Os gregos, em vez de pensar o Outro diferente de si, pensaram-no como o outro dentro de si, como possibilidade do humano.

Campo exemplar do conhecimento de si e do Outro, é a pólis grega clássica que inventou, a um só tempo, a filosofia, a tragédia, a democracia. Nela entrecruzam-se espetáculo e especulação, pois o pensamento é operação do olhar e da linguagem, como o é também a existência em comum dos cidadãos no espaço da cidade. Não é por acaso que os gregos inventam a tragédia e a comédia &– o teatro &– arquétipo do espetáculo: “(No teatro) tudo é visto por todos os lados, tudo está manifesto e reveste-se dos sinais exteriores da visibilidade; nele, o ‘pensamento’ está totalmente voltado para o exterior, como o espaço do teatro se reproduz no espaço da cidade” (Wolf, 1999, p. 13).

Os gregos assistiam às tragédias não somente como espectadores, mas, sobretudo, como cidadãos.

A paidéia procura enobrecer todos os homens, educando-lhes o comportamento e o espírito pelo aprendizado da convivência e das “boas maneiras”, pela aquisição de um savoir-vivre que supõe mestria da linguagem, da glória e do reconhecimento, isto é, continência, domínio de si. A esse respeito, Christian Meier observa:

A graça &– a cháris &– (a elegância, poderíamos dizer) entrou na vida pública dos gregos como elemento fundamental de sua comunidade. Aliou-se ao comedimento e assumiu a função que, normalmente no Estado, era desempenhada pelo poder. Lembre-se do papel de destaque reservado a Afrodite na política. Ela patrocinava a amizade entre os cidadãos. (...) Desde Homero, Afrodite era a deusa dos sorrisos, a deusa radiosa. (...) Um pormenor demonstra o grau de refinamento a que se chegou, o padrão de atitude corporal e de boas maneiras que o novo estilo de vida, o democrático, requeria. O dia-a-dia dos cidadãos, que tanto contava para os gregos, devia estar impregnado, em suas diversas formas abertas a todos, de beleza e graça (1998, p. 47-48).

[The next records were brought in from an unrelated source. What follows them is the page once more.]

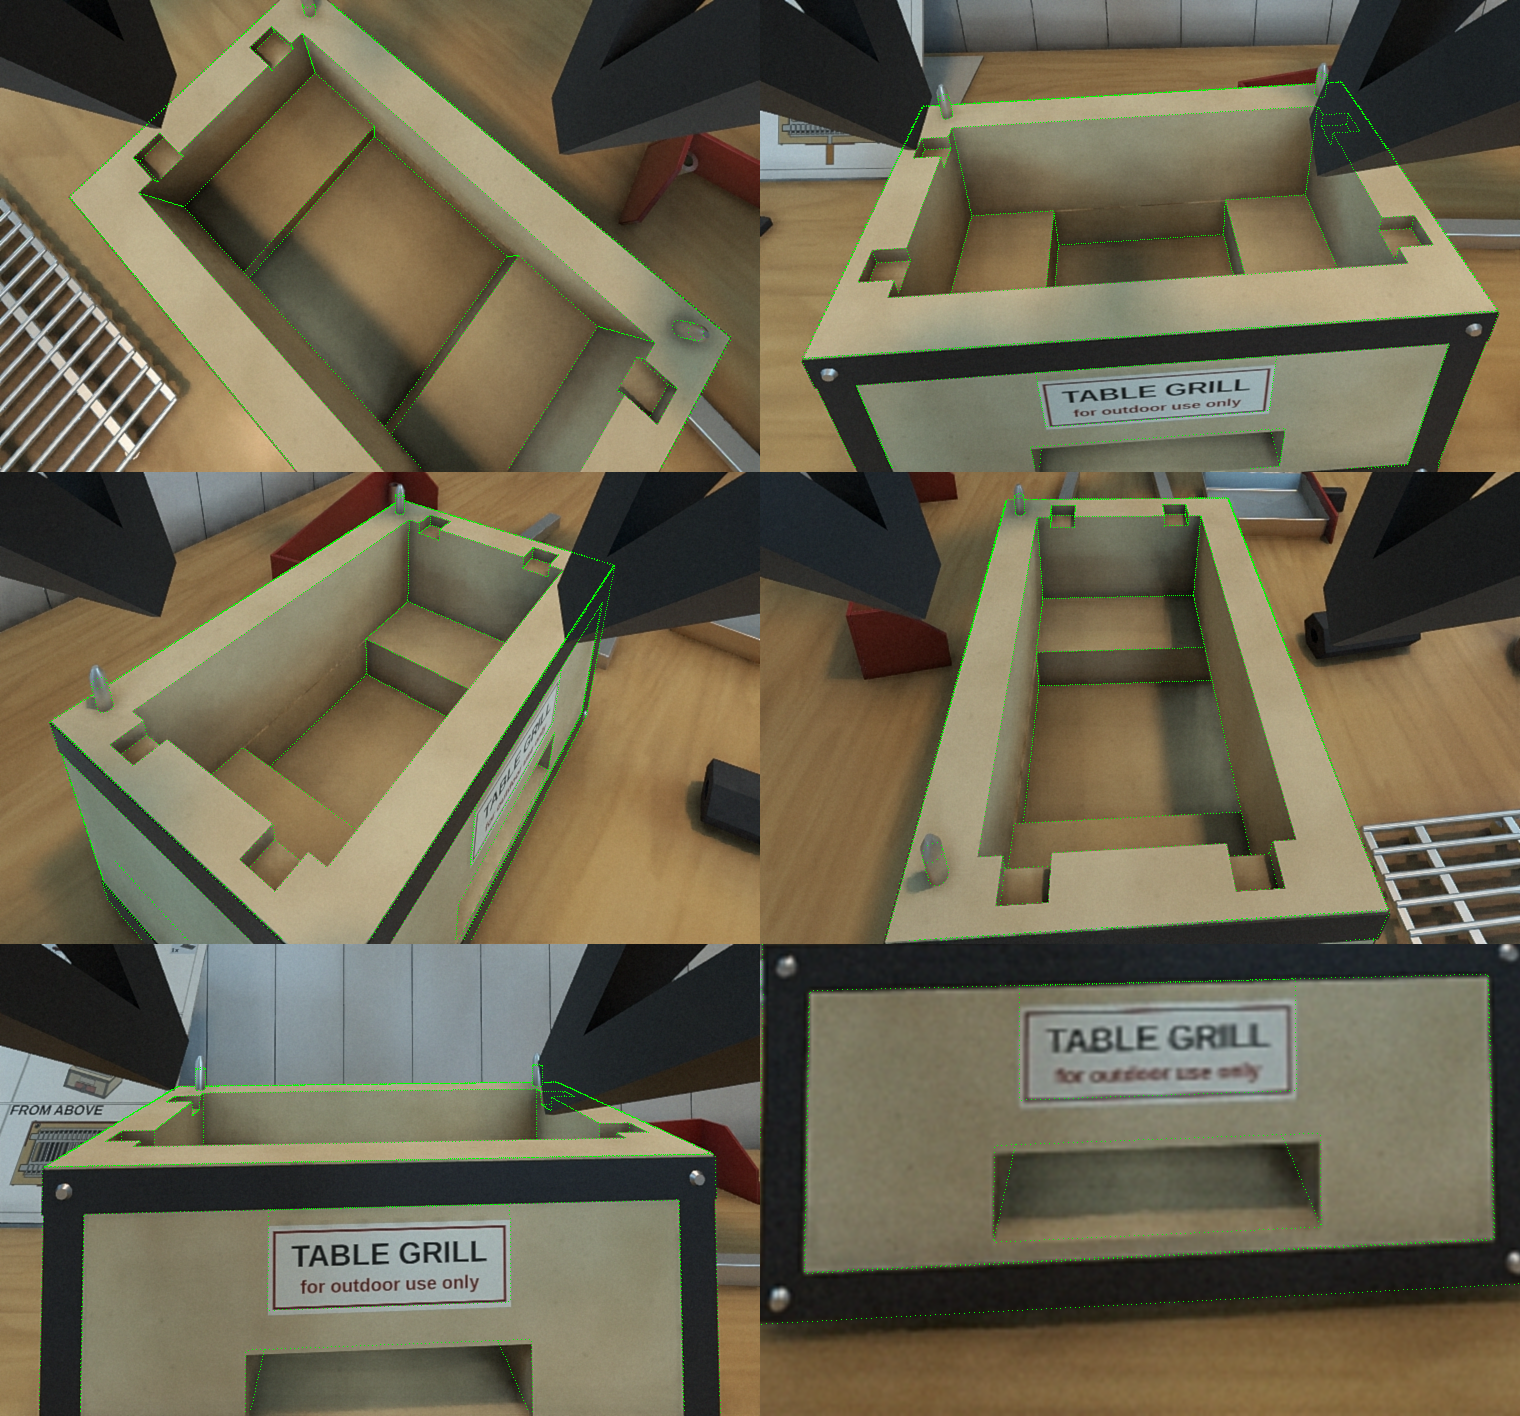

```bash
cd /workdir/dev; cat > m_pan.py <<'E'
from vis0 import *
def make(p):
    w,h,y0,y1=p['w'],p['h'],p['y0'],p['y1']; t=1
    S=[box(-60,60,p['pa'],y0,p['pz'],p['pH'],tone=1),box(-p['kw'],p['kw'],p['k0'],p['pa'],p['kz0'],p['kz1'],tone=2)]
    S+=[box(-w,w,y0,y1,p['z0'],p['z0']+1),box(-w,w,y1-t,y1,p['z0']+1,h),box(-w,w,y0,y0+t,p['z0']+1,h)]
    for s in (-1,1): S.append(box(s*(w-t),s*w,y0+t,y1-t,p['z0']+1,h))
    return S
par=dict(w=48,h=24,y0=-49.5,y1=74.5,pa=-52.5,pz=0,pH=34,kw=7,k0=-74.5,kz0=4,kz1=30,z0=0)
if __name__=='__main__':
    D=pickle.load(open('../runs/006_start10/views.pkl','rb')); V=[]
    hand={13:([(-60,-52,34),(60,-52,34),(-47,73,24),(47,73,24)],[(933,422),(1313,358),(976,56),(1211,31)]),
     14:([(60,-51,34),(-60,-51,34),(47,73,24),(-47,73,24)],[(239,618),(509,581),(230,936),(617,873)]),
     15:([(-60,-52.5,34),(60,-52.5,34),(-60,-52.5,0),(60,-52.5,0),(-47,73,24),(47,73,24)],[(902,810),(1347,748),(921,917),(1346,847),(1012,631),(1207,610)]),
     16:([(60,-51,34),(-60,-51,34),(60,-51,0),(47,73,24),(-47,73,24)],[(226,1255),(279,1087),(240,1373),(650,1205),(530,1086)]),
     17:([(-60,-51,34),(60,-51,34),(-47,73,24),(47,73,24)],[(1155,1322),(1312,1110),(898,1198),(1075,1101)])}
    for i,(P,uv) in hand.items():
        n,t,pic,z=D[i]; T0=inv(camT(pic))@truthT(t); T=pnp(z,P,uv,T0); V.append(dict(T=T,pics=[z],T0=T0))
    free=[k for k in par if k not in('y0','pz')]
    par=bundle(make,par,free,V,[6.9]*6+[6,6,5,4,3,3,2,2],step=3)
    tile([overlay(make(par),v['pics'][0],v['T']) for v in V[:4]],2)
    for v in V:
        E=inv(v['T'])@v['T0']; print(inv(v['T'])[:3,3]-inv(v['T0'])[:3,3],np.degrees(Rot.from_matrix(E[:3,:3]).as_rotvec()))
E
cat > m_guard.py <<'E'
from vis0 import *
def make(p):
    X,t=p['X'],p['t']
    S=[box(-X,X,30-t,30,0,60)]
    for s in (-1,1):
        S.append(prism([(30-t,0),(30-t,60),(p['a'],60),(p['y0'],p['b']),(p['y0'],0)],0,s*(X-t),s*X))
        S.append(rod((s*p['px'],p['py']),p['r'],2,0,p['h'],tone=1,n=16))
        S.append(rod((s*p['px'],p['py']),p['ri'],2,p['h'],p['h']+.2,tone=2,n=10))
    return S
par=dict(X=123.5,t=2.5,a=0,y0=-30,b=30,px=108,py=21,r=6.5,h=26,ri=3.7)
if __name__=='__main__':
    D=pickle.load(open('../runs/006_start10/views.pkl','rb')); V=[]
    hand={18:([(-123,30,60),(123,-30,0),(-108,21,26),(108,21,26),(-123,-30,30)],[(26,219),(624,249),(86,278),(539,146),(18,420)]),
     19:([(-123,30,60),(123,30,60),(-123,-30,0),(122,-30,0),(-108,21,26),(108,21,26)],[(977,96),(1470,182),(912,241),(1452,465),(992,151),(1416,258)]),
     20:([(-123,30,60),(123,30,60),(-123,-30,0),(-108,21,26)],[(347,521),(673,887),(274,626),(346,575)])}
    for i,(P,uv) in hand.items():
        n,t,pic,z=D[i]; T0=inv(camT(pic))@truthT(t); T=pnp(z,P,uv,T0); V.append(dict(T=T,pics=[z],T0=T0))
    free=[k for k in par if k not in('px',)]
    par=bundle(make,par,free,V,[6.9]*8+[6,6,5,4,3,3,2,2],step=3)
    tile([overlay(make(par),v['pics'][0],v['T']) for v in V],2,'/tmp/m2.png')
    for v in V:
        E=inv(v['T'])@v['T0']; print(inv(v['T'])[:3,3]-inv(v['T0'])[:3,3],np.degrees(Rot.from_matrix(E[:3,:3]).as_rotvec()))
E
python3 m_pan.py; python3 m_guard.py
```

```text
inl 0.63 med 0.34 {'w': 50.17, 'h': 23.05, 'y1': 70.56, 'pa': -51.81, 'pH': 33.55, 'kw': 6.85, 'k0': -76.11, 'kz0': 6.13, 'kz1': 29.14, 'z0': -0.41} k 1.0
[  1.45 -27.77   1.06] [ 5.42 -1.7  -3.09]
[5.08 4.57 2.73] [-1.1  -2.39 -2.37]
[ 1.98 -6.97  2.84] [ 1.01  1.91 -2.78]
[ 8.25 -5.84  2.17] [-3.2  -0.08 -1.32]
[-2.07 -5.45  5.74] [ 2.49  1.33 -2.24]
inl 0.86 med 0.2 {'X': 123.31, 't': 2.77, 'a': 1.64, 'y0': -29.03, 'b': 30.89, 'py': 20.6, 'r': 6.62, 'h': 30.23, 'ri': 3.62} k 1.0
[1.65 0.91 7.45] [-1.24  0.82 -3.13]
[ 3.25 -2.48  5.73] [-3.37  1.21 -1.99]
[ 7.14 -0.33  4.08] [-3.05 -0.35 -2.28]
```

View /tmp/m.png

A amizade é a dimensão da convivência humana em que há boa educação, leis justas e cidadãos virtuosos.

No Renascimento, com a releitura dos clássicos, no século XV, Pico della Mirandola, filósofo cristão iniciado na cabala hebraica, cunhou a expressão “dignidade humana”, fundando, por assim dizer, o humanismo. A pessoa é entendida sempre como digna, não apenas pela nobreza do sangue. Quanto à escravidão, longe de ser natural, é monstruosa e são horríveis a luta e a perseguição por divergência de culto ou de estirpe.3 Os humanistas, ao contrário dos medievais, passaram a considerar os acontecimentos políticos, científicos e históricos do ponto de vista da ação voluntária dos homens, devendo-se cultivar e celebrar a verdadeira essência humana pelas studia humanitatis. Não mais o Medievo da contemplação ascética cristã que julga as ações humanas diante da vida eterna e do mundo divino: preparando o homem para a santidade e não para a cidade, manteve-se uma visão antitética dos valores estético-emocionais &– treva-luz, superstição-razão, paganismo-cristianismo &–, dada a ofensa fatal que representaram as obras contranatureza introduzidas pela presença do homem no mundo, como o Mal radical. Agora, com a vita activa e com as atividades que dirigem o homem e seu caráter,vai-se ampliando o sentido do infinito potencial humano. O homem, com a virtù, com a prudente percepção da “ocasião”, vence todos os obstáculos adversos e se faz senhor da fortuna, essa temporalidade impermanente, incerta e caprichosa.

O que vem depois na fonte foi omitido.